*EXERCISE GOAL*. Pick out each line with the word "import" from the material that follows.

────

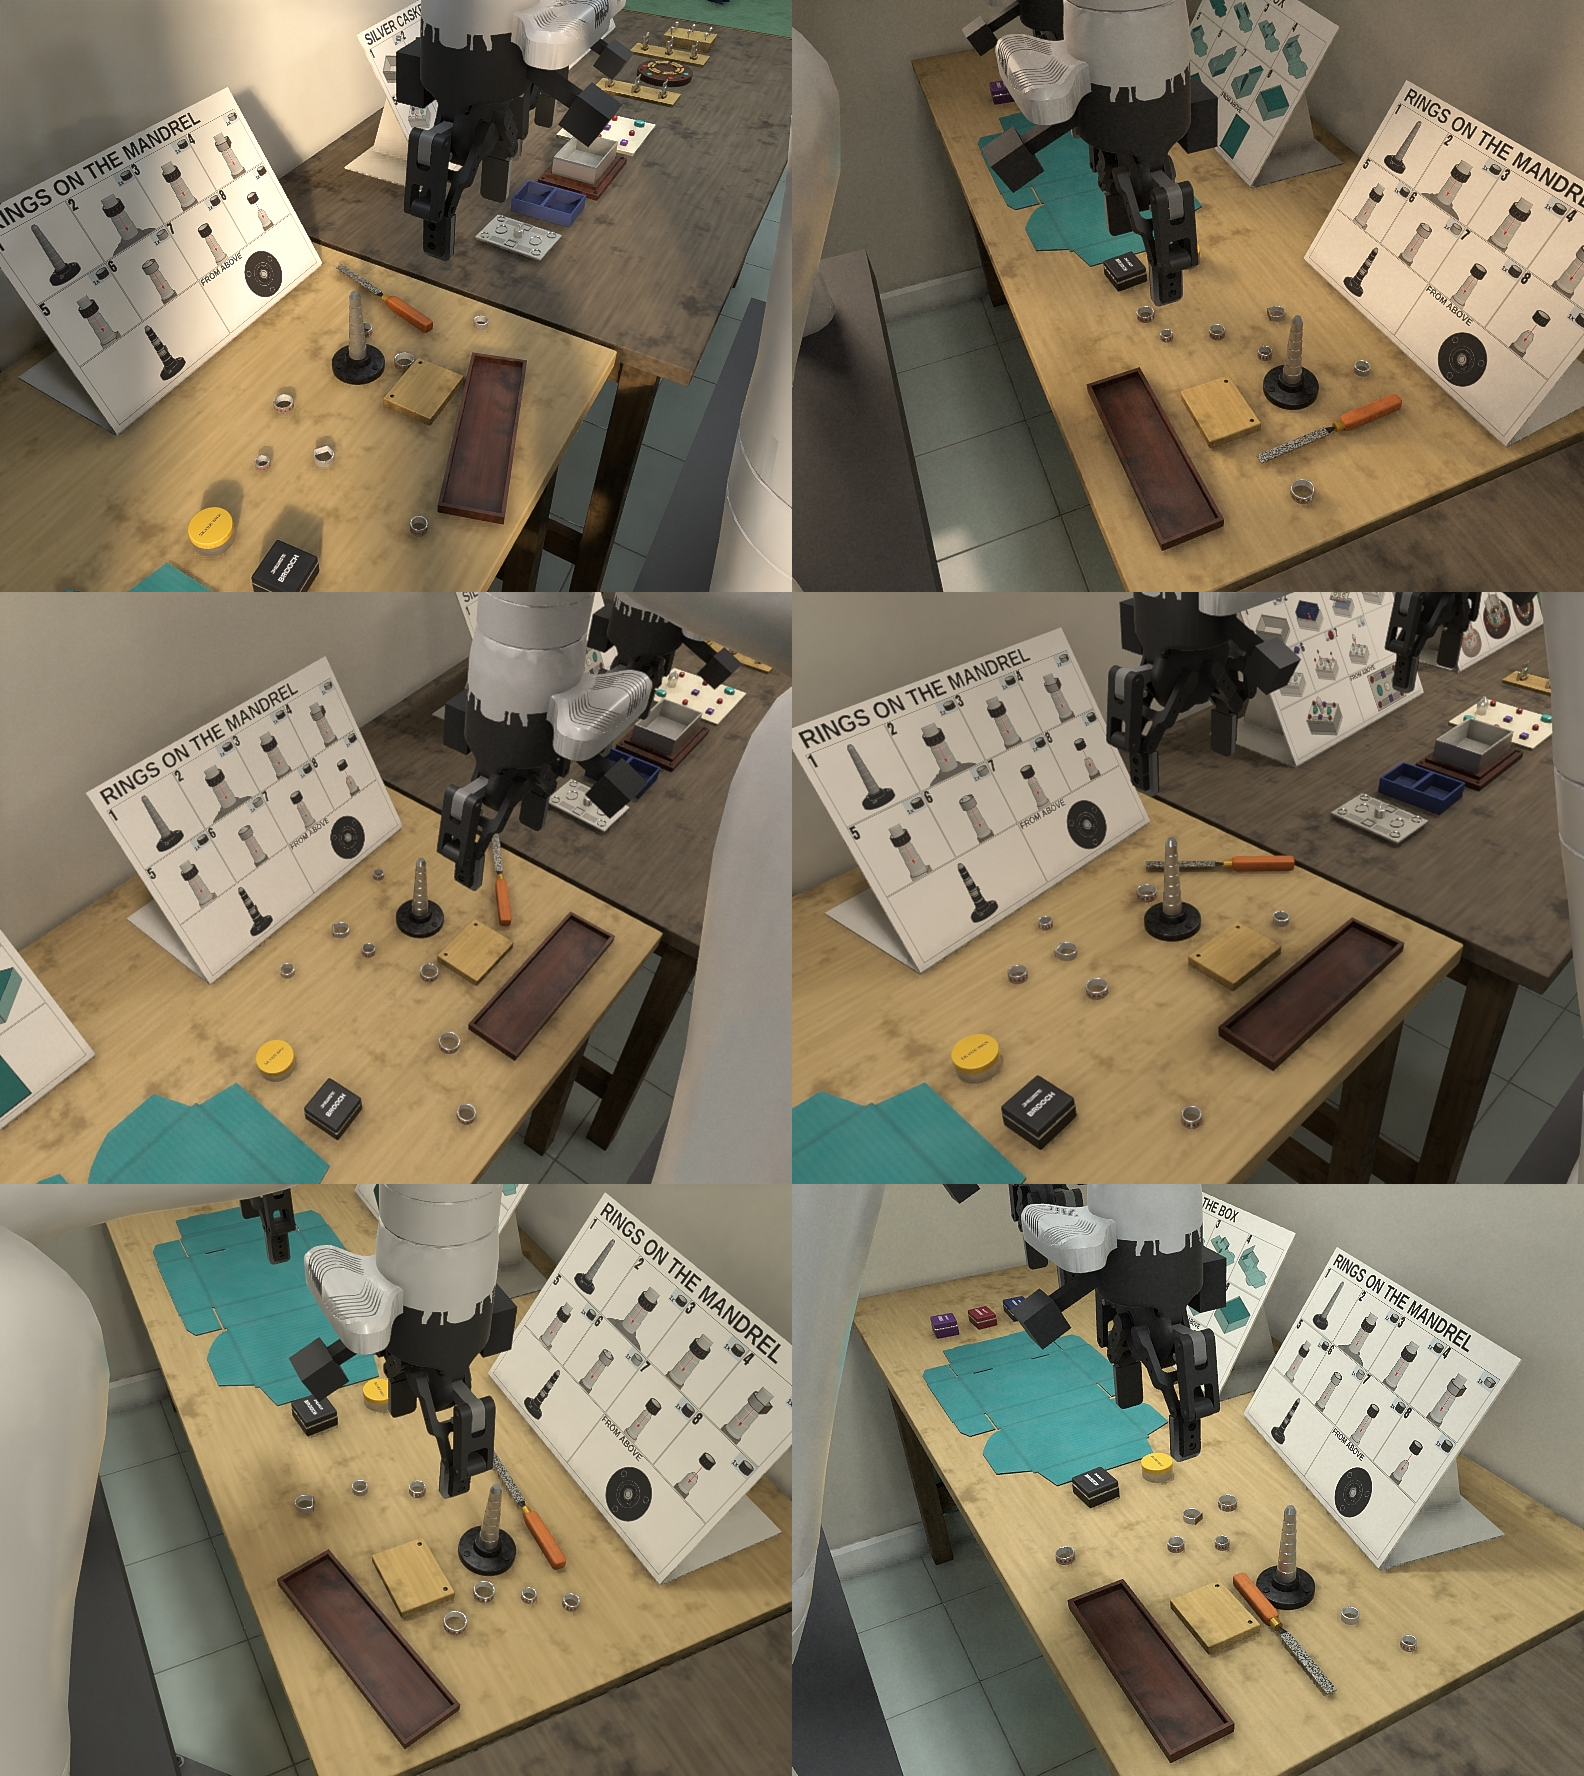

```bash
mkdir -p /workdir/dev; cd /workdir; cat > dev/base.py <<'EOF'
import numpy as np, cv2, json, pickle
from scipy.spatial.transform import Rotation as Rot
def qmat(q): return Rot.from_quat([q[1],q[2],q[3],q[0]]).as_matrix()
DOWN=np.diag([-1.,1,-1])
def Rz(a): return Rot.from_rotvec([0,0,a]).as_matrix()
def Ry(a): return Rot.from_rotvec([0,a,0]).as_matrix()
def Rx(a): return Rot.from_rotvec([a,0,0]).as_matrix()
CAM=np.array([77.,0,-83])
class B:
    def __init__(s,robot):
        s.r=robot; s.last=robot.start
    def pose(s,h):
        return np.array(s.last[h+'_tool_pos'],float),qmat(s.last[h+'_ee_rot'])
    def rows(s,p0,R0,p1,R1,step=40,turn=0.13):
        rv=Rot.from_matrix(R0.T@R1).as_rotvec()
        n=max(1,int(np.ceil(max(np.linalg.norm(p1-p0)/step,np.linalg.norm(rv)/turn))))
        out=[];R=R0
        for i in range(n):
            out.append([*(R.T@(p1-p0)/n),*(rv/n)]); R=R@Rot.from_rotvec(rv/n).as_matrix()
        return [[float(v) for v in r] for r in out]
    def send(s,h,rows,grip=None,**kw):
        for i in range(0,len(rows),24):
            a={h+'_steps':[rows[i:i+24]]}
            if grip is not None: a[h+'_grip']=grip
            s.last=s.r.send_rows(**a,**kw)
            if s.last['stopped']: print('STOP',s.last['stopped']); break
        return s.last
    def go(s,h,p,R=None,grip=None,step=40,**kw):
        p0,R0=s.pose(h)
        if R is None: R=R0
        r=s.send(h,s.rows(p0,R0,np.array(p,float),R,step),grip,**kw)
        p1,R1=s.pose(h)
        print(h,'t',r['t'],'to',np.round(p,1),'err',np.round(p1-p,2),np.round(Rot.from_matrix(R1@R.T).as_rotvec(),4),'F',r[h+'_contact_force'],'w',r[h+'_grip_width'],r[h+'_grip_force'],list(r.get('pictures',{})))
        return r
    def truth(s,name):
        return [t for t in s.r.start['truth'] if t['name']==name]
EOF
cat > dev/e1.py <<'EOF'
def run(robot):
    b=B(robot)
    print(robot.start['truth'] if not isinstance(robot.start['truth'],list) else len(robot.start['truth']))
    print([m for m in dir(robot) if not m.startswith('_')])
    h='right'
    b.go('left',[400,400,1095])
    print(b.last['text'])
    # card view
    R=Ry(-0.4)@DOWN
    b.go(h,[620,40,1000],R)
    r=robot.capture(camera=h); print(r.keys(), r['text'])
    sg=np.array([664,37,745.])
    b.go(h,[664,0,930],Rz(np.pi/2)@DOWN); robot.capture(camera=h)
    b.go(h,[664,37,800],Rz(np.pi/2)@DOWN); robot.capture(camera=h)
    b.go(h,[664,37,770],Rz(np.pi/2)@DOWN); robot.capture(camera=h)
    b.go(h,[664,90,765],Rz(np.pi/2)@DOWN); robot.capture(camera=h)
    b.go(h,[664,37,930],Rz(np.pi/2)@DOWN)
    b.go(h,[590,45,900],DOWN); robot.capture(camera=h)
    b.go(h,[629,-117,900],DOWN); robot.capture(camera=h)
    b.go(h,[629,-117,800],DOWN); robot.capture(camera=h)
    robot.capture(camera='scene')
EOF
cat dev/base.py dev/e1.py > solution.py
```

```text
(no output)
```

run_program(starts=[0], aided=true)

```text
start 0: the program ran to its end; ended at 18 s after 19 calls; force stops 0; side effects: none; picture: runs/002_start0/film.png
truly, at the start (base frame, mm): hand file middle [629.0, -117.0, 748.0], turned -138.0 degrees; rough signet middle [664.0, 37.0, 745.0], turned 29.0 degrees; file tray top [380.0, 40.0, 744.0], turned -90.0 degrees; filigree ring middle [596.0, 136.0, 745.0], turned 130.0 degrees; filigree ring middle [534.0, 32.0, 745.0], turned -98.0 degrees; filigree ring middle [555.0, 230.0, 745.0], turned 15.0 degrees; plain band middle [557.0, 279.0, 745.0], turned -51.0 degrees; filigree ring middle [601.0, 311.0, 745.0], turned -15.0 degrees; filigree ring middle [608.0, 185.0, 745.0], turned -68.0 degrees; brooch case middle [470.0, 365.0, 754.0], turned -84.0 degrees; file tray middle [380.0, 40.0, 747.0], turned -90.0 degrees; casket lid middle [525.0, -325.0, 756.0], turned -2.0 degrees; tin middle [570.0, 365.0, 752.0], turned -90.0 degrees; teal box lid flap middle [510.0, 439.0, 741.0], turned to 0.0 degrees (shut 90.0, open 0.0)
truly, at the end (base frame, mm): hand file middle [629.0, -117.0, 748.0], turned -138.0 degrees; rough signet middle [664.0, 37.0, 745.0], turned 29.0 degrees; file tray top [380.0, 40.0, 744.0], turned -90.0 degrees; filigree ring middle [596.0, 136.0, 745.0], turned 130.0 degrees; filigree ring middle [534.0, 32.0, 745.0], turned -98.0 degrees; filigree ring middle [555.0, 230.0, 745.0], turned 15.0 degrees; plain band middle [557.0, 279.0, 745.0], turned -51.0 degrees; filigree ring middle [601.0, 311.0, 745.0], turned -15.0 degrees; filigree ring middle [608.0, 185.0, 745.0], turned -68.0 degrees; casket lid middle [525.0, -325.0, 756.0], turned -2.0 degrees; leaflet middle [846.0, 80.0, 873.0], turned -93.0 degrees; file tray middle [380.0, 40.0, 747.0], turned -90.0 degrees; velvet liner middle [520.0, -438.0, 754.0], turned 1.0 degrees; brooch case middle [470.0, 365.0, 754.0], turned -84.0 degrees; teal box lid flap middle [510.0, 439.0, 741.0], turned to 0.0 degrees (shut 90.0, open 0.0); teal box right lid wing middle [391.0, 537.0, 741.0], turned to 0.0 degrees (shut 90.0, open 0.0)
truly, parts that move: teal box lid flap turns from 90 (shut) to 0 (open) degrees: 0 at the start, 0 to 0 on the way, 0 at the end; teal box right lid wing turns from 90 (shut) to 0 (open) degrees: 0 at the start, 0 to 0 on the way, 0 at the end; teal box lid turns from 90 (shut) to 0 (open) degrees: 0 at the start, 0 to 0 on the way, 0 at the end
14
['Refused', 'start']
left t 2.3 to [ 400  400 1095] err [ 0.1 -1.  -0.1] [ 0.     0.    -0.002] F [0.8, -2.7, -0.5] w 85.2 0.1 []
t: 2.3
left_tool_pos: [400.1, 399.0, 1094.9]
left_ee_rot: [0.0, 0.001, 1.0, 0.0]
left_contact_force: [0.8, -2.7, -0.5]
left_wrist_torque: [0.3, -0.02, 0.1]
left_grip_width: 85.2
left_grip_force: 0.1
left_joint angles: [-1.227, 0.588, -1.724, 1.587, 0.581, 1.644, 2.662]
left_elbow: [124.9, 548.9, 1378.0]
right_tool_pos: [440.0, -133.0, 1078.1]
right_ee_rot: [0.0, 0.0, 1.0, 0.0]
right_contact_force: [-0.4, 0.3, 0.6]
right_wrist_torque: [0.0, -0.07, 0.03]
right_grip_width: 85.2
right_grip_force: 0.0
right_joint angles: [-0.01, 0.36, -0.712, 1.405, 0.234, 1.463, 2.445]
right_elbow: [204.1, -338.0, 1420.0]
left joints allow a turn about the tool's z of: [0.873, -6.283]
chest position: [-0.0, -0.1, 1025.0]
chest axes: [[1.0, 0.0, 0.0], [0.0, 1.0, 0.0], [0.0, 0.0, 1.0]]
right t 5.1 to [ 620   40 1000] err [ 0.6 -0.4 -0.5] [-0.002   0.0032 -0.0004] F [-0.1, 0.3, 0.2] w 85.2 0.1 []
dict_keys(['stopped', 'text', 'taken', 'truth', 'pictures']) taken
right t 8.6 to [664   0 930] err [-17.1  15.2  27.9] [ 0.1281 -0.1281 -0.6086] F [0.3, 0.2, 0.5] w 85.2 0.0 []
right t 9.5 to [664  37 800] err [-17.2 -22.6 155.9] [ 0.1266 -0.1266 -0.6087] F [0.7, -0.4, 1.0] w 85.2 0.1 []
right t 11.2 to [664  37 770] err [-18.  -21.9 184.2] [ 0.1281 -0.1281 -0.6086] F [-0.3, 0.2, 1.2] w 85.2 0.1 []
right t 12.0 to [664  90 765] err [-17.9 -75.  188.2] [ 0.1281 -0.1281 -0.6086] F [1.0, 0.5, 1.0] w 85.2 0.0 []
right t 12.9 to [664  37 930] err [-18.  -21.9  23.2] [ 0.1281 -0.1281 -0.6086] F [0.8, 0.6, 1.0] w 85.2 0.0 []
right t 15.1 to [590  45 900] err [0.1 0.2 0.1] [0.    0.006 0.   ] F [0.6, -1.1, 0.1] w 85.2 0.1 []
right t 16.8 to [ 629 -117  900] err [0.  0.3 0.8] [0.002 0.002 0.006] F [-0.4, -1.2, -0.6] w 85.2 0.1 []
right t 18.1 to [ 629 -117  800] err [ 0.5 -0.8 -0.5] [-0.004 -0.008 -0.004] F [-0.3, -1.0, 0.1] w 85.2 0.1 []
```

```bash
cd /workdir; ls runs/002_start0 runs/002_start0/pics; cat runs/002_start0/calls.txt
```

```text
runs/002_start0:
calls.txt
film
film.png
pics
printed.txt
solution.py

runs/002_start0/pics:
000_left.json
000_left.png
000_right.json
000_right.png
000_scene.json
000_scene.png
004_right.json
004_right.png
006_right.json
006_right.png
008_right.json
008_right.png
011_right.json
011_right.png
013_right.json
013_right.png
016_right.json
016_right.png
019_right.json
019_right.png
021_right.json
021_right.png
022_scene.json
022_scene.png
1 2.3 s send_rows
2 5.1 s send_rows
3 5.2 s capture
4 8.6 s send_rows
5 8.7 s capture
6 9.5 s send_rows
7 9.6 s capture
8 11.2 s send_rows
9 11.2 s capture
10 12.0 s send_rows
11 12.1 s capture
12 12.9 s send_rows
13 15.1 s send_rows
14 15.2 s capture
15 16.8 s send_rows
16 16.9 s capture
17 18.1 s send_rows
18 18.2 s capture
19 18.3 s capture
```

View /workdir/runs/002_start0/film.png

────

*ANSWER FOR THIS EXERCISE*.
import numpy as np, cv2, json, pickle
from scipy.spatial.transform import Rotation as Rot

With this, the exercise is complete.